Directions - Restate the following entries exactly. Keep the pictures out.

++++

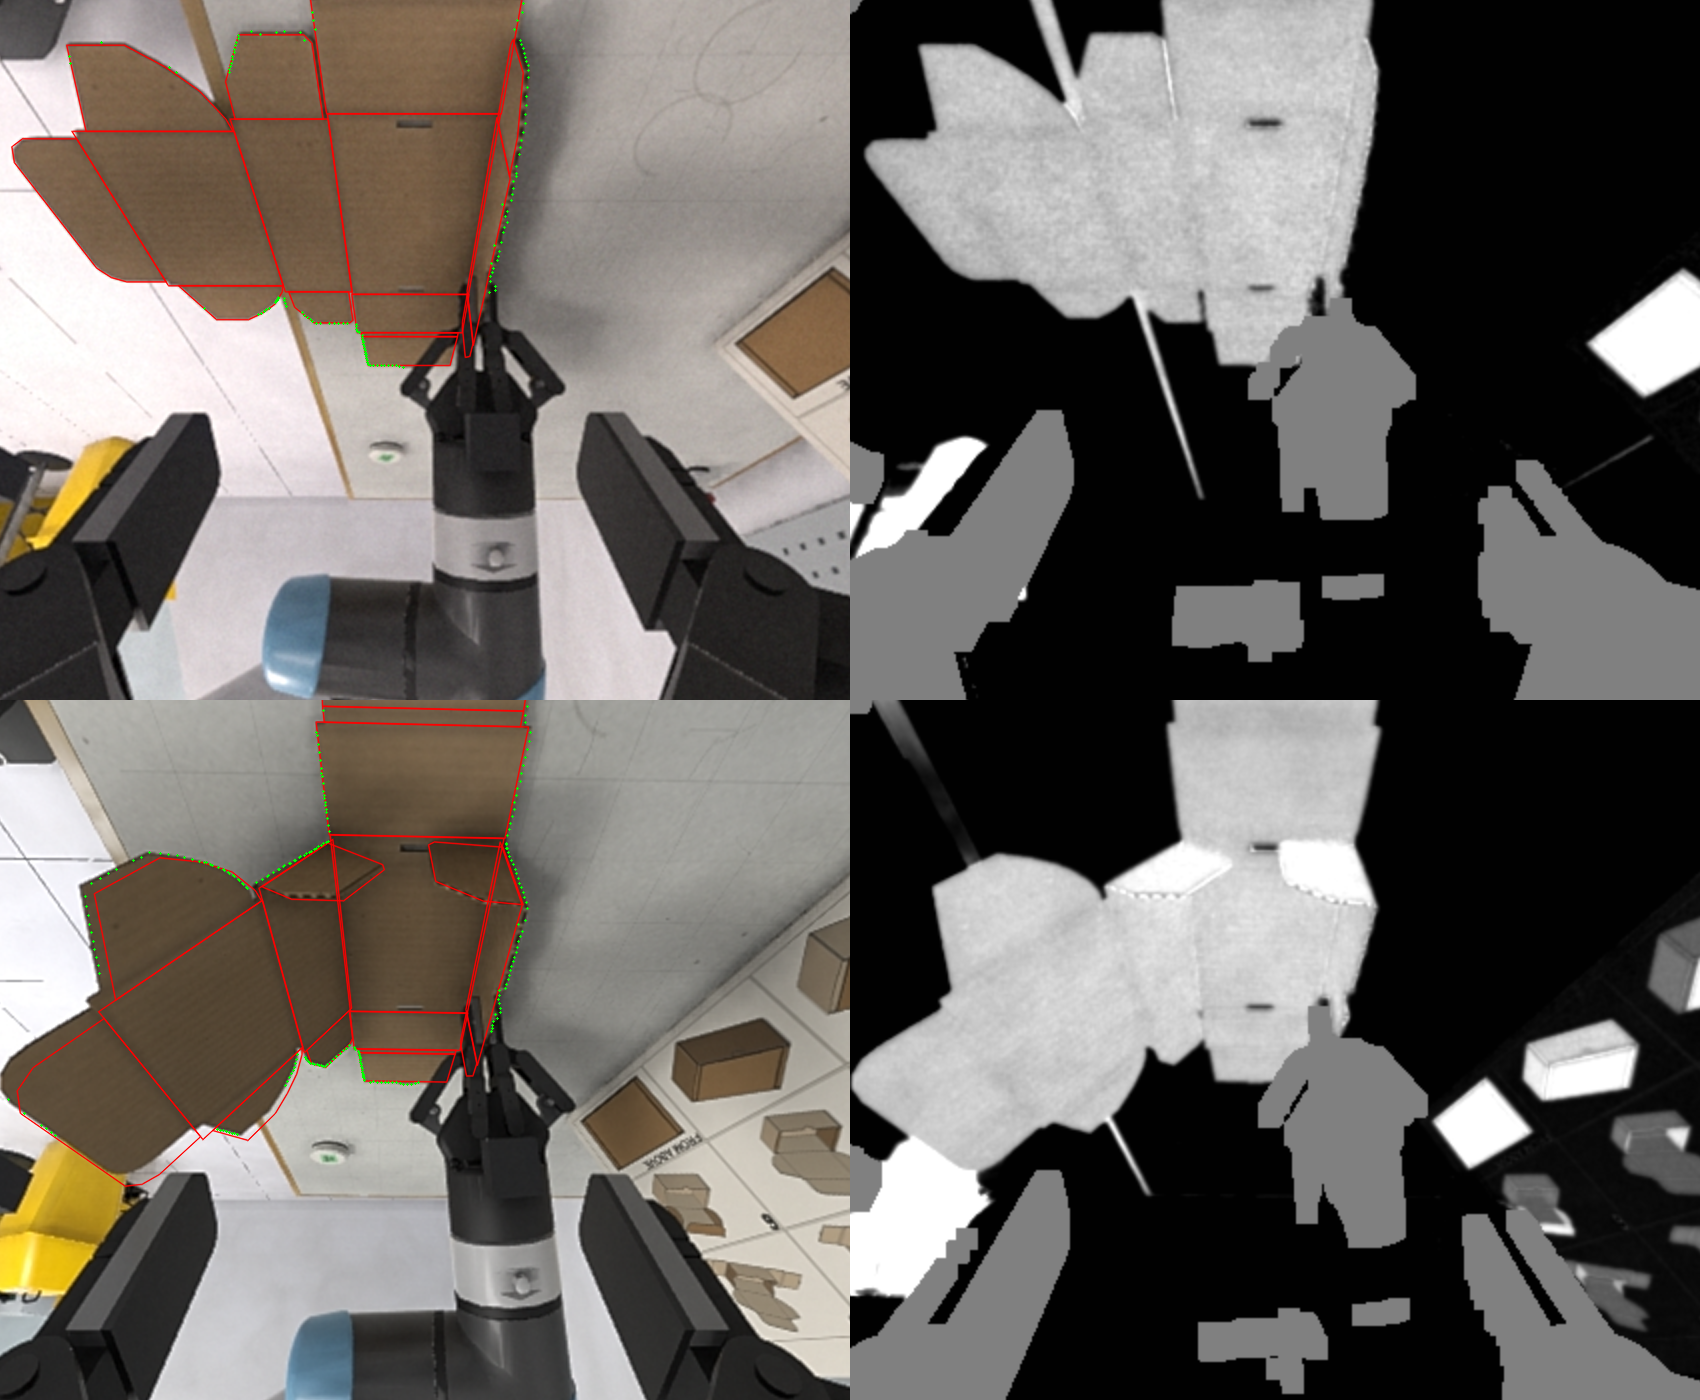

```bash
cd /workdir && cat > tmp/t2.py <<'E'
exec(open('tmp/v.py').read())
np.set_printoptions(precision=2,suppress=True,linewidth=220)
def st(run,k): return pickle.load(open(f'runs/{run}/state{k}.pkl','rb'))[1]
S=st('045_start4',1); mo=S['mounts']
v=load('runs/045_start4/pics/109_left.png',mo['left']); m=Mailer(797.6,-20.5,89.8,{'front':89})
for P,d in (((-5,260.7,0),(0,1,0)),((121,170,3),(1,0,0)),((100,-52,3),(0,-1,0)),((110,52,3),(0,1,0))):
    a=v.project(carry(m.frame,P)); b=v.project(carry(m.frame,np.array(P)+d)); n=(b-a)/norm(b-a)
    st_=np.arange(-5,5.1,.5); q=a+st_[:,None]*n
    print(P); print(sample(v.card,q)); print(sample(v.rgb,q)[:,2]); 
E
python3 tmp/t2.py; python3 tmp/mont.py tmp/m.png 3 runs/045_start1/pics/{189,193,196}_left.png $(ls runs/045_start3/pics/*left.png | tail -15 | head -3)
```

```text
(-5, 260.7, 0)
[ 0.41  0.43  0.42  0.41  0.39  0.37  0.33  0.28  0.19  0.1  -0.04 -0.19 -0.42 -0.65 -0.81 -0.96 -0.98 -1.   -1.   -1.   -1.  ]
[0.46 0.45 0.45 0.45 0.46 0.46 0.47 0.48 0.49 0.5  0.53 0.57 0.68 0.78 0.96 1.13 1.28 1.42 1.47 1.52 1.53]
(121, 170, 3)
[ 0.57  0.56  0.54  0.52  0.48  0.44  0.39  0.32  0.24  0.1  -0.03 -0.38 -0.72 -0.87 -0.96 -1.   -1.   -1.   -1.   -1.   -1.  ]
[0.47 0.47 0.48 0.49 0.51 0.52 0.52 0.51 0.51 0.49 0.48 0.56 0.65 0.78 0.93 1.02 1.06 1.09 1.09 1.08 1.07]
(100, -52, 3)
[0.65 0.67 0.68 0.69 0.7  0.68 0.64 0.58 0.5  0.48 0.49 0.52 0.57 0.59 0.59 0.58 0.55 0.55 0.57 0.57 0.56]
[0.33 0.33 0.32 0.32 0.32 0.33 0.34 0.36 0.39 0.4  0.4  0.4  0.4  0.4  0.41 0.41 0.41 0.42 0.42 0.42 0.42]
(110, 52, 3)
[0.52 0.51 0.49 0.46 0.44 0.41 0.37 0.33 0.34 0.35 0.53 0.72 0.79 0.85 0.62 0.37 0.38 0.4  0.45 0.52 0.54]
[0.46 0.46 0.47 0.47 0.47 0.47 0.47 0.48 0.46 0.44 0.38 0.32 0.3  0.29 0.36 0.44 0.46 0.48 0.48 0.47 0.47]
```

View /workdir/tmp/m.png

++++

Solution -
```bash
cd /workdir && cat > tmp/t2.py <<'E'
exec(open('tmp/v.py').read())
np.set_printoptions(precision=2,suppress=True,linewidth=220)
def st(run,k): return pickle.load(open(f'runs/{run}/state{k}.pkl','rb'))[1]
S=st('045_start4',1); mo=S['mounts']
v=load('runs/045_start4/pics/109_left.png',mo['left']); m=Mailer(797.6,-20.5,89.8,{'front':89})
for P,d in (((-5,260.7,0),(0,1,0)),((121,170,3),(1,0,0)),((100,-52,3),(0,-1,0)),((110,52,3),(0,1,0))):
    a=v.project(carry(m.frame,P)); b=v.project(carry(m.frame,np.array(P)+d)); n=(b-a)/norm(b-a)
    st_=np.arange(-5,5.1,.5); q=a+st_[:,None]*n
    print(P); print(sample(v.card,q)); print(sample(v.rgb,q)[:,2]); 
E
python3 tmp/t2.py; python3 tmp/mont.py tmp/m.png 3 runs/045_start1/pics/{189,193,196}_left.png $(ls runs/045_start3/pics/*left.png | tail -15 | head -3)
```

```text
(-5, 260.7, 0)
[ 0.41  0.43  0.42  0.41  0.39  0.37  0.33  0.28  0.19  0.1  -0.04 -0.19 -0.42 -0.65 -0.81 -0.96 -0.98 -1.   -1.   -1.   -1.  ]
[0.46 0.45 0.45 0.45 0.46 0.46 0.47 0.48 0.49 0.5  0.53 0.57 0.68 0.78 0.96 1.13 1.28 1.42 1.47 1.52 1.53]
(121, 170, 3)
[ 0.57  0.56  0.54  0.52  0.48  0.44  0.39  0.32  0.24  0.1  -0.03 -0.38 -0.72 -0.87 -0.96 -1.   -1.   -1.   -1.   -1.   -1.  ]
[0.47 0.47 0.48 0.49 0.51 0.52 0.52 0.51 0.51 0.49 0.48 0.56 0.65 0.78 0.93 1.02 1.06 1.09 1.09 1.08 1.07]
(100, -52, 3)
[0.65 0.67 0.68 0.69 0.7  0.68 0.64 0.58 0.5  0.48 0.49 0.52 0.57 0.59 0.59 0.58 0.55 0.55 0.57 0.57 0.56]
[0.33 0.33 0.32 0.32 0.32 0.33 0.34 0.36 0.39 0.4  0.4  0.4  0.4  0.4  0.41 0.41 0.41 0.42 0.42 0.42 0.42]
(110, 52, 3)
[0.52 0.51 0.49 0.46 0.44 0.41 0.37 0.33 0.34 0.35 0.53 0.72 0.79 0.85 0.62 0.37 0.38 0.4  0.45 0.52 0.54]
[0.46 0.46 0.47 0.47 0.47 0.47 0.47 0.48 0.46 0.44 0.38 0.32 0.3  0.29 0.36 0.44 0.46 0.48 0.48 0.47 0.47]
```

View /workdir/tmp/m.png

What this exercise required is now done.